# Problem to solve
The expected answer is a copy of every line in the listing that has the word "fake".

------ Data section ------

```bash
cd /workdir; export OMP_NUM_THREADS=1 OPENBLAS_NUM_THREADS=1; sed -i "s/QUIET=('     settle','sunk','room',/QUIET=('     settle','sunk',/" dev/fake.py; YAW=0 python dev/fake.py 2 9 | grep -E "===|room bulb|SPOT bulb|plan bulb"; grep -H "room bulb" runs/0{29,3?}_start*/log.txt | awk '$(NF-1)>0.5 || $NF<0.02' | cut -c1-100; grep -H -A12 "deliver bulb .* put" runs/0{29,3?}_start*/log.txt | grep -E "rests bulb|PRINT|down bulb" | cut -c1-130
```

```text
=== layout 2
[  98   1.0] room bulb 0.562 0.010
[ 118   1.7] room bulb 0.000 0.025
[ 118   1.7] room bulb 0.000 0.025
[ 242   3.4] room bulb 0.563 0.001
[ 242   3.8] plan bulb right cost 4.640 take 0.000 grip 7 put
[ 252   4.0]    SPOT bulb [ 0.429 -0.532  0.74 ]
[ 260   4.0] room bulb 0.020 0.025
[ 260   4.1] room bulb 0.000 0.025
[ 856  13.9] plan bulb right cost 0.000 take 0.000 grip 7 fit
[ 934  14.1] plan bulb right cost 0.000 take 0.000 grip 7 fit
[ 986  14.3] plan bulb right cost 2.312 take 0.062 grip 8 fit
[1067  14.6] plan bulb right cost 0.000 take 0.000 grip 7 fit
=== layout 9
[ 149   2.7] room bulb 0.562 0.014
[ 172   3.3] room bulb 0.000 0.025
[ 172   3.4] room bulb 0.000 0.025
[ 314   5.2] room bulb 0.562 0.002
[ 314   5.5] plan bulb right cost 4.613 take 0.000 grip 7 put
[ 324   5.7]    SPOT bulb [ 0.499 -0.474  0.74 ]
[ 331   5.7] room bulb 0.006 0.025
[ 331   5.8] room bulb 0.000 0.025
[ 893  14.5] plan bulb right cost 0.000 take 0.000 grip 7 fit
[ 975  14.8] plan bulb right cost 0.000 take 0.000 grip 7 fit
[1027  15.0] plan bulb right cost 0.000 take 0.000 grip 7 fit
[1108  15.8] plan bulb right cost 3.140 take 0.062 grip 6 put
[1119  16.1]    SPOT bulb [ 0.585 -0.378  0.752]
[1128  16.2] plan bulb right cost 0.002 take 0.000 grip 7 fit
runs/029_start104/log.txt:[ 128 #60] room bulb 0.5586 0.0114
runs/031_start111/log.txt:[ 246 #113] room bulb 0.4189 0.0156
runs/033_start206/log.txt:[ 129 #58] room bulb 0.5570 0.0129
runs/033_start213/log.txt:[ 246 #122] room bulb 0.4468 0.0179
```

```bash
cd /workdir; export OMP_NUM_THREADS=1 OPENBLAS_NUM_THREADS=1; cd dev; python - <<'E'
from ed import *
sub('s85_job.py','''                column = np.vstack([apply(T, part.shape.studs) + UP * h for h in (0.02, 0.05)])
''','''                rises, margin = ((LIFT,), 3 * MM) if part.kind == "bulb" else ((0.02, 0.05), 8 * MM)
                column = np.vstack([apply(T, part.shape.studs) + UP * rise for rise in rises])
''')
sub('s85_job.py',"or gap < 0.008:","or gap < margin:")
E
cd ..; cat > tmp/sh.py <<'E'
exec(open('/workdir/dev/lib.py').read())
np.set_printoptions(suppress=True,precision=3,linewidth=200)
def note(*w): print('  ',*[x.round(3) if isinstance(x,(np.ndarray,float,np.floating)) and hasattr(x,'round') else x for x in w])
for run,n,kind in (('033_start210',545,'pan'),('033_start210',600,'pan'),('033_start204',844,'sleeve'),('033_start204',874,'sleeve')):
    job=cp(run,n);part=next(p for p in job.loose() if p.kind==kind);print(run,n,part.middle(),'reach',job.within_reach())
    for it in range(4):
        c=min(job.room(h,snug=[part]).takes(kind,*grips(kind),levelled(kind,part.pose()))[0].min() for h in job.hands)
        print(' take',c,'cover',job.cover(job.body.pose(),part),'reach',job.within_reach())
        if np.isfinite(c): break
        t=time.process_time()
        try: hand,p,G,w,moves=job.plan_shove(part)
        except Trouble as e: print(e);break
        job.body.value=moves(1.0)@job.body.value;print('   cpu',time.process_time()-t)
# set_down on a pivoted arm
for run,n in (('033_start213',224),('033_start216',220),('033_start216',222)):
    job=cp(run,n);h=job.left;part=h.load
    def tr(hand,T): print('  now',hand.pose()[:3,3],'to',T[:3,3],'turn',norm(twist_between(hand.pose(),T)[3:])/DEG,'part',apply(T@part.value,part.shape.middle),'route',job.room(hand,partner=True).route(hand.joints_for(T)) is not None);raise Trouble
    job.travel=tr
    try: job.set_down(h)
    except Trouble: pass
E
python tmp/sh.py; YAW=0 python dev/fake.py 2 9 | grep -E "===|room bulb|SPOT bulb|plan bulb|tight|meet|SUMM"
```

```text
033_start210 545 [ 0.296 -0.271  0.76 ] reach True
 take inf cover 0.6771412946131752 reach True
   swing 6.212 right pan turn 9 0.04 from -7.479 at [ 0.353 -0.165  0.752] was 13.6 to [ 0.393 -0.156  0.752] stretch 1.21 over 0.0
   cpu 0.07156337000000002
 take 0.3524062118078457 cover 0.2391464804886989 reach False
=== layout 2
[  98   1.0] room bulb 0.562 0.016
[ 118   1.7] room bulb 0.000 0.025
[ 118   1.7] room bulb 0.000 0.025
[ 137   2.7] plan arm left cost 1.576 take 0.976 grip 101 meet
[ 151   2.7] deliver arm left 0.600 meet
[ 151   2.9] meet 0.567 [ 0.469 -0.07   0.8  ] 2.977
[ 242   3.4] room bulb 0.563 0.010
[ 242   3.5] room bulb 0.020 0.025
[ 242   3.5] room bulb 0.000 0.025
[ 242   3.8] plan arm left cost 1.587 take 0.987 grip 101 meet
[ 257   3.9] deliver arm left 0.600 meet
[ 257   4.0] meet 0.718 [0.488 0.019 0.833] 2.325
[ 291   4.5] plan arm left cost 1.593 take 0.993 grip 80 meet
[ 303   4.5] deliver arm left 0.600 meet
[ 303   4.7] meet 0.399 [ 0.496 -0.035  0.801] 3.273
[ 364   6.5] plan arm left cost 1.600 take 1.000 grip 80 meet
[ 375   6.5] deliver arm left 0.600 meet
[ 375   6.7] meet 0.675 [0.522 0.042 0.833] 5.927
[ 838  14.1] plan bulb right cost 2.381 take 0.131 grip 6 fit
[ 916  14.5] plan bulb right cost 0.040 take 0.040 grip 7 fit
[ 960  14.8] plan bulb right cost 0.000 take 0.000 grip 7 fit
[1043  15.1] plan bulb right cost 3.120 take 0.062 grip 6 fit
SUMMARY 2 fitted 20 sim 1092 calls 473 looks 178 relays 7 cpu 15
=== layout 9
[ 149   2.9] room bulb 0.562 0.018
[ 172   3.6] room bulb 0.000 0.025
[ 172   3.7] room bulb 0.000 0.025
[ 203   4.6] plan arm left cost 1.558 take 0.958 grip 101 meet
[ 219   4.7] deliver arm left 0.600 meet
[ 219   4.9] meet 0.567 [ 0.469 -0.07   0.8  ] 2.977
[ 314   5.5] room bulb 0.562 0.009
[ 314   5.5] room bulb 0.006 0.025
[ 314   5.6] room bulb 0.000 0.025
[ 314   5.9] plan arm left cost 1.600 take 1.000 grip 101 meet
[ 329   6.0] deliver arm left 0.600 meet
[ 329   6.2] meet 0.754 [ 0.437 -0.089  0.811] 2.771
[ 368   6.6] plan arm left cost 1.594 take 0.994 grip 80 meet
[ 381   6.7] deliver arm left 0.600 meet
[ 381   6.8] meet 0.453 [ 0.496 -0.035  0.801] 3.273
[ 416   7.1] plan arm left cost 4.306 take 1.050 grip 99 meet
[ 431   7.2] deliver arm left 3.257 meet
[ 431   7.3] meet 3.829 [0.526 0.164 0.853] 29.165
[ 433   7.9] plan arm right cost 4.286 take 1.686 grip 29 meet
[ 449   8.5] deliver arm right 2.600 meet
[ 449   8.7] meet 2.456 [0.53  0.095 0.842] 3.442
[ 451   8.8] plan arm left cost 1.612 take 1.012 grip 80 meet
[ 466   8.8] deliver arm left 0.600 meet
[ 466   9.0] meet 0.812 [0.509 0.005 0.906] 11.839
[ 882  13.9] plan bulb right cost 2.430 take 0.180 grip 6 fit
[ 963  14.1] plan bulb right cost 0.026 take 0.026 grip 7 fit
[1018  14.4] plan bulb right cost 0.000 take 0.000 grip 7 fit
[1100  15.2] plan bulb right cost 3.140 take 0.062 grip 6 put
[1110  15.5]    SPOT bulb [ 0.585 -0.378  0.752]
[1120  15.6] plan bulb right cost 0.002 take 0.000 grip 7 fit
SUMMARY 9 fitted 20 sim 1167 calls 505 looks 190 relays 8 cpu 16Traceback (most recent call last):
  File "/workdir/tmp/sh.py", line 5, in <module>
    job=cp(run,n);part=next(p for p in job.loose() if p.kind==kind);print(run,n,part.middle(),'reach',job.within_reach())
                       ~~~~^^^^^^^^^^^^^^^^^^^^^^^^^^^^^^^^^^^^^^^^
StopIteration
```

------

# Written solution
cd /workdir; export OMP_NUM_THREADS=1 OPENBLAS_NUM_THREADS=1; sed -i "s/QUIET=('     settle','sunk','room',/QUIET=('     settle','sunk',/" dev/fake.py; YAW=0 python dev/fake.py 2 9 | grep -E "===|room bulb|SPOT bulb|plan bulb"; grep -H "room bulb" runs/0{29,3?}_start*/log.txt | awk '$(NF-1)>0.5 || $NF<0.02' | cut -c1-100; grep -H -A12 "deliver bulb .* put" runs/0{29,3?}_start*/log.txt | grep -E "rests bulb|PRINT|down bulb" | cut -c1-130
python tmp/sh.py; YAW=0 python dev/fake.py 2 9 | grep -E "===|room bulb|SPOT bulb|plan bulb|tight|meet|SUMM"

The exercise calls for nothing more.